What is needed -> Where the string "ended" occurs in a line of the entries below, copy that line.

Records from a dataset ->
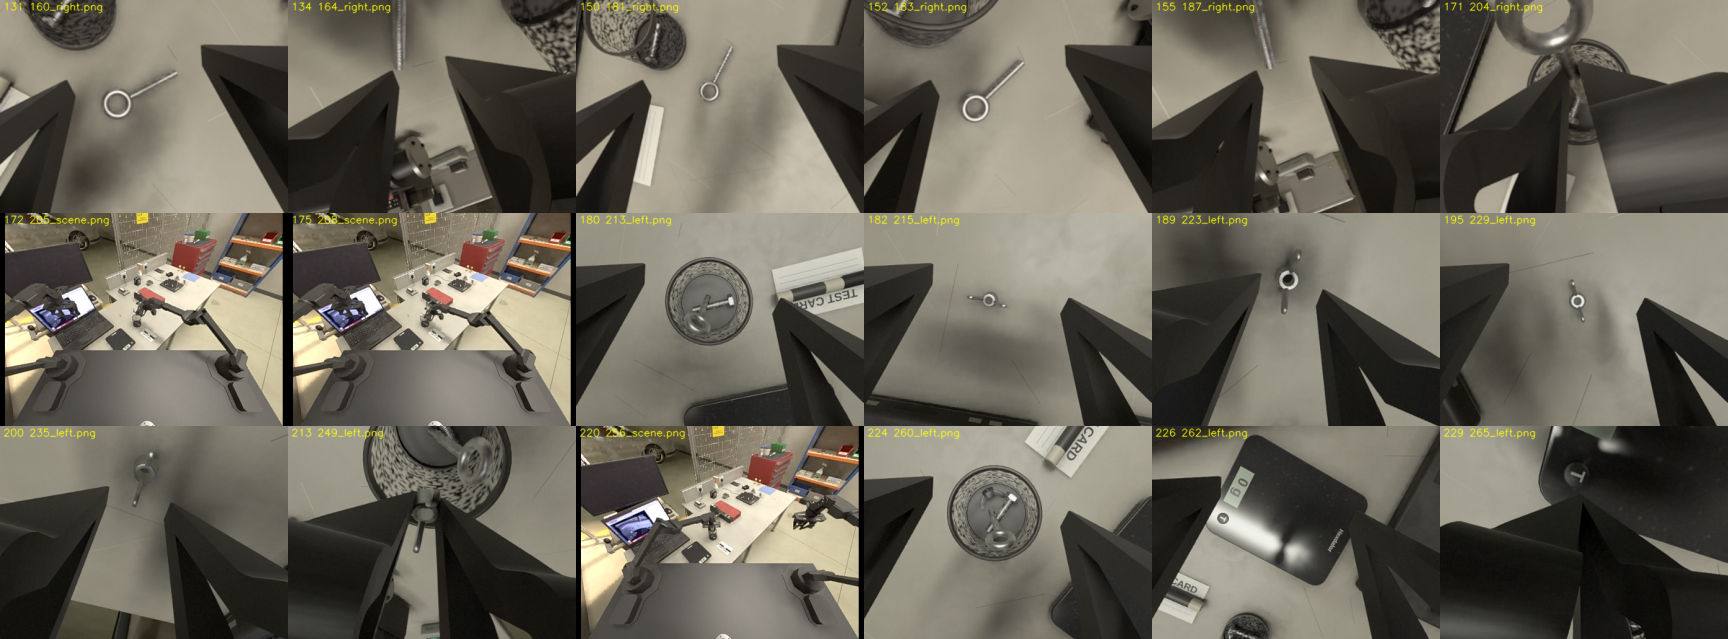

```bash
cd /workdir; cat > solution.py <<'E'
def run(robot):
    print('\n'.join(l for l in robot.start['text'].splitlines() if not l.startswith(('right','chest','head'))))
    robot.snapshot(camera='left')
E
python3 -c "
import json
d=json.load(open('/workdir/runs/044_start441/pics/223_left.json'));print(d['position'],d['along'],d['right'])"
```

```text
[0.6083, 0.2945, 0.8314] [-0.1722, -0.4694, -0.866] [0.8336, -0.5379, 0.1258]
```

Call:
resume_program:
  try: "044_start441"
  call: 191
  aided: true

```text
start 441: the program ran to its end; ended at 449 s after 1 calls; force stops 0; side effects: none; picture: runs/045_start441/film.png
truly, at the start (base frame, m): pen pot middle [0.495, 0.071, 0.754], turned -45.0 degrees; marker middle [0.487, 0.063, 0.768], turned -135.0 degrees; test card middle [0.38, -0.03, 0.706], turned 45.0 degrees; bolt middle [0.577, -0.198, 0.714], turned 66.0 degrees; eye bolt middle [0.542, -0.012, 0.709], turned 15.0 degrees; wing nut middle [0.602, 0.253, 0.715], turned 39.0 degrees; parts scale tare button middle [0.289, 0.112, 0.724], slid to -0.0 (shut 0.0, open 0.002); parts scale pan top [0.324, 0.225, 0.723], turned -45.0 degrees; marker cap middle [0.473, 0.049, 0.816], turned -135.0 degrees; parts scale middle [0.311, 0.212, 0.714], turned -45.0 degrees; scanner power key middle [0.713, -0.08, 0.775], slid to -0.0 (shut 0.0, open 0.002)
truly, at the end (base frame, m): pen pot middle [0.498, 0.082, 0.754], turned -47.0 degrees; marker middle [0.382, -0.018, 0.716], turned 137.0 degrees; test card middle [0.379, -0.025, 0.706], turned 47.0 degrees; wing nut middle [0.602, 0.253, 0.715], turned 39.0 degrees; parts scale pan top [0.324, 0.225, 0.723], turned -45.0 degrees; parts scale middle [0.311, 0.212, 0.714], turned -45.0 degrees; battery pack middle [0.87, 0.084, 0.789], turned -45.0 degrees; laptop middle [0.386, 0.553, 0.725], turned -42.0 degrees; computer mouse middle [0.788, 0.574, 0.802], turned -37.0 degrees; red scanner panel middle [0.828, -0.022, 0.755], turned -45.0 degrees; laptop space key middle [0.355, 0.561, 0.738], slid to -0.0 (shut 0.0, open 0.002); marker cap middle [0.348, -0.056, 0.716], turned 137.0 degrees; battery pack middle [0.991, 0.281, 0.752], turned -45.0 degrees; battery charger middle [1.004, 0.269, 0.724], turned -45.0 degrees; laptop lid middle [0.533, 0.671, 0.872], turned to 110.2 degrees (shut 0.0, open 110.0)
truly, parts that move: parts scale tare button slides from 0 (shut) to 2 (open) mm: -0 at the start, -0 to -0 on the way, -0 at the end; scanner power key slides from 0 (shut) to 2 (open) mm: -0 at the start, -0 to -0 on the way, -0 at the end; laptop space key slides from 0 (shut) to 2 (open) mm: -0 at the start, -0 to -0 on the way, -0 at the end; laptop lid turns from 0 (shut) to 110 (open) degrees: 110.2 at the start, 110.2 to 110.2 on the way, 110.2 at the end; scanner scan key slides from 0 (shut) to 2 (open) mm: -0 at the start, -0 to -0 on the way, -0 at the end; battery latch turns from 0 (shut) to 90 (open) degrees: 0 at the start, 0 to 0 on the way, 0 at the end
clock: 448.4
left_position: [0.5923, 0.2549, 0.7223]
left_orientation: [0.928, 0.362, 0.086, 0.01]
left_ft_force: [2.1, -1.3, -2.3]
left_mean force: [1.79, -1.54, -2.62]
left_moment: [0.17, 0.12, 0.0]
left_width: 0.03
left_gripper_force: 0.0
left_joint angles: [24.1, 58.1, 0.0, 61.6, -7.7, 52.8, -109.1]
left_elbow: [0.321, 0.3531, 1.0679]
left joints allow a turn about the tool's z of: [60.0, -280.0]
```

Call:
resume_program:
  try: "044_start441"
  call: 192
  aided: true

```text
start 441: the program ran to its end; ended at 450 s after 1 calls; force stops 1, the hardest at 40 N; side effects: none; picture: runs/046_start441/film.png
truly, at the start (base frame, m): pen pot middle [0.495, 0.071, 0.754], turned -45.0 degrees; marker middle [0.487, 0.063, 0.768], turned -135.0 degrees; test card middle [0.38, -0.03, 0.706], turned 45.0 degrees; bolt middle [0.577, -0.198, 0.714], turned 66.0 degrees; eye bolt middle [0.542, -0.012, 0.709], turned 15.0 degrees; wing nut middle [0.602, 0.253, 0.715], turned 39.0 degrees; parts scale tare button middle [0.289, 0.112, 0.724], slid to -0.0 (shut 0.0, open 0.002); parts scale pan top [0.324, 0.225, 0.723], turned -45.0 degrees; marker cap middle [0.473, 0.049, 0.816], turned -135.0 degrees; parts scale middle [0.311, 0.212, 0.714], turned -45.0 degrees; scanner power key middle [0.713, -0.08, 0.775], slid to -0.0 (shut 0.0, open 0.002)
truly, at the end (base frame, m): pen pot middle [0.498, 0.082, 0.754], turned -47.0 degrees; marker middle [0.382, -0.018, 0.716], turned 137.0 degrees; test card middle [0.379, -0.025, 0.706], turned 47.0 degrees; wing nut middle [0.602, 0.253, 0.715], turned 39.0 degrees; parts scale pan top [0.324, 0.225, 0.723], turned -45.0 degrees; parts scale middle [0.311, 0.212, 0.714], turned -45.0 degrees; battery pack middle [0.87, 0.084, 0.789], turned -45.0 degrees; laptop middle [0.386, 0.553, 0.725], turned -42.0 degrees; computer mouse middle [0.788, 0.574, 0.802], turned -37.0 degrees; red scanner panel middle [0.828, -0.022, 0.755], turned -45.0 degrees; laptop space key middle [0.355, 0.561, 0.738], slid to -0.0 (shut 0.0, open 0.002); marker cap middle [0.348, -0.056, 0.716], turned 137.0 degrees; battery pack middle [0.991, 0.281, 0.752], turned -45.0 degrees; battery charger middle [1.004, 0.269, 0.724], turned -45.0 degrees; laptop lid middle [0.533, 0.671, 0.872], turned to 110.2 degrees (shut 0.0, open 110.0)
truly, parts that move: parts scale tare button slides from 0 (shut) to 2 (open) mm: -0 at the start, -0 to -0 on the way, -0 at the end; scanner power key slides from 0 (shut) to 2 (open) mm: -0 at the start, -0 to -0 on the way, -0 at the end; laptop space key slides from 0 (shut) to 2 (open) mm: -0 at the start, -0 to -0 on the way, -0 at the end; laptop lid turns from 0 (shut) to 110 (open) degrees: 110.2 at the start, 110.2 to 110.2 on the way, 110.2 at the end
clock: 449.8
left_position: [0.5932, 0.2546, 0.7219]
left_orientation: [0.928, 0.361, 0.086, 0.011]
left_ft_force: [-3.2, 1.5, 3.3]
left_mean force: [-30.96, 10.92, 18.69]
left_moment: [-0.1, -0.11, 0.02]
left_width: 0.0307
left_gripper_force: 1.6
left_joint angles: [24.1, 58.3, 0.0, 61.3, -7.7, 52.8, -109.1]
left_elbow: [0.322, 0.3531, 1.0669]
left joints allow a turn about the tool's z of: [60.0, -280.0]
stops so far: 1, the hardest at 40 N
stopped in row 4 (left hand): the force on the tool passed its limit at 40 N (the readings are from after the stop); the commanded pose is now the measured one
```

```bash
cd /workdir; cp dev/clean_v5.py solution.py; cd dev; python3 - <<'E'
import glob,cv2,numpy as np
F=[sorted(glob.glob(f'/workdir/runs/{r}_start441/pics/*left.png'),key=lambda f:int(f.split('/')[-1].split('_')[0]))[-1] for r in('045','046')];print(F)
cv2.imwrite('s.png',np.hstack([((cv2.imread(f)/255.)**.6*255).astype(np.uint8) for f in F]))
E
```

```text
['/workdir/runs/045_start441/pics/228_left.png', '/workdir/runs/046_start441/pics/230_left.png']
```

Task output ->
start 441: the program ran to its end; ended at 449 s after 1 calls; force stops 0; side effects: none; picture: runs/045_start441/film.png
start 441: the program ran to its end; ended at 450 s after 1 calls; force stops 1, the hardest at 40 N; side effects: none; picture: runs/046_start441/film.png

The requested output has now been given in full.